K300, Prof. Kruschke K300 Statistics, Prof. Kruschke

Exam 3: Sample Questions
Updated Tuesday 3/08/2005

Be sure to
  • write your name and ID on every page
  • write clearly
  • annotate your computations -- an unannotated sequence of numbers and derivations that mysteriously ends up with the correct numerical answer will not be given full credit
  • answer every part of every question.
    1. Effect size.
      • Consider a figure like those shown in class, that has four distributions: The null population in the top left, the null sampling distribution in the top right, the alternative population in the bottom left, and the alternative sampling distribution in the bottom right. Be able to mark and identify the population means, standard deviation, and the effect size.
      • What is the technical definition of effect size?
      • A treatment is applied to three people, and their three scores are -1, 1 and 3. Assuming the null hypothesis mean is zero, what is the estimated effect size of the treatment?
      • Suppose a sample has a mean of 1.0 and a stdev (using N-1) of 2.0, and a sample size of 500. Assuming the null hypothesis mean is zero, what is the estimated effect size?
    2. Power.
      • Consider a figure like those shown in class, that has four distributions: The null population in the top left, the null sampling distribution in the top right, the alternative population in the bottom left, and the alternative sampling distribution in the bottom right. Be able to mark and identify the critical values and area that represents power.
      • What is the technical definition of statistical power?
      • What are the three realistic ways to increase the power of an experiment?
      • If an experiment has a sample size of 1,000 and the result is "significant," what must we be careful about when interpreting the conclusion?
      • If an experiment has a sample size of 4 and the result is "not significant," what must we be careful about when interpreting the conclusion?
    3. Computation of t-test (for a single mean).
      Suppose we apply a treatment to a sample of five people. The null hypothesis is no change, i.e., normally distributed scores with mean zero. The actual changes for the five people are 0, 0, 4, 8 and 8.
      Formulas: t = ( M - μ0 ) / [ S / sqrt(N) ]. S = sqrt( [1/(N-1)] Σi ( xi - M )2 ).
      • What is the best estimate of the population standard deviation? (Compute the actual value.) Is that larger or smaller than the standard deviation of the scores in the sample itself?
      • What is the value of t for the sample?
      • Can the null hypothesis be rejected at the .05 significance level?

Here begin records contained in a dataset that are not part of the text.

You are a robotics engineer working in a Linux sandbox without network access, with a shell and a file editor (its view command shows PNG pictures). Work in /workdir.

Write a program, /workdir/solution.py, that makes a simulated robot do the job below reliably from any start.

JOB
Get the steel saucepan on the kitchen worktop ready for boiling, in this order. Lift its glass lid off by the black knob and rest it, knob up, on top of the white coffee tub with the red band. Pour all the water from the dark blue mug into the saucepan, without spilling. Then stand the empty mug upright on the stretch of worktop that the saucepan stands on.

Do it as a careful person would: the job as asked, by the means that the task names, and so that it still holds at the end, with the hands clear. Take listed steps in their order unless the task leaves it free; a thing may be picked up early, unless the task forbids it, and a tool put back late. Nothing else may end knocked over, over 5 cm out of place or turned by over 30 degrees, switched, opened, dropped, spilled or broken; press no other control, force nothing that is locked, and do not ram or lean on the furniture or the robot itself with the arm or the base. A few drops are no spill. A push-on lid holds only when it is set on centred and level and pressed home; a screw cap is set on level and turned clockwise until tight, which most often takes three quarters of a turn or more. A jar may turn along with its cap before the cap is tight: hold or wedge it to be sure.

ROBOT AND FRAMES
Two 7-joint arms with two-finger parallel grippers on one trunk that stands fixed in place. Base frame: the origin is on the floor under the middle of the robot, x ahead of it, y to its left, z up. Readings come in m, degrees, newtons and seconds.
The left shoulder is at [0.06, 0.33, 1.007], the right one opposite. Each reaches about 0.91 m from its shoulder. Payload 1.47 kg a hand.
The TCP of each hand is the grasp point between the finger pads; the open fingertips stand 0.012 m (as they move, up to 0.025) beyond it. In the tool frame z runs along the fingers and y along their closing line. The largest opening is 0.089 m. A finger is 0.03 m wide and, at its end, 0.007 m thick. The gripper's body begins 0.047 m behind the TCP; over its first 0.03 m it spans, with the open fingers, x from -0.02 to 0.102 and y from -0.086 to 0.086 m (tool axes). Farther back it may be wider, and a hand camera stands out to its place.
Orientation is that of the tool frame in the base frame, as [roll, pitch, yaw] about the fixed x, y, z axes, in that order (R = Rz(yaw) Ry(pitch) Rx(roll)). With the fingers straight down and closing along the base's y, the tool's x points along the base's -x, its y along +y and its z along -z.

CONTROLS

Be sure to state what the df value is, and what the critical t value is. (A table of critical t values will be displayed in class at test time.)
      • What is the estimated effect size? What must we be careful about when interpreting the conclusion of the significance test?
    4. Concepts of t-test (for a single mean).
      • The table of critical t values was generated by sampling from a normal population distribution. What happens to the critical values if the population is uniform (not normal)?
      • The table of critical t values was generated by sampling from a normal population distribution. What happens to the critical values if the population is severely skewed (not normal)?
      • The table of critical t values was generated by sampling from a normal population distribution. What happens to the critical values if the population is severely bimodal (not normal)?
      • Suppose we do an experiment and get sample scores of 1, 1, 1, 9, 9, and 9. The sample t value is therefore 2.80 (honest), and according to the t table the critical value is 2.57 (honest). Should we reject the null hypothesis?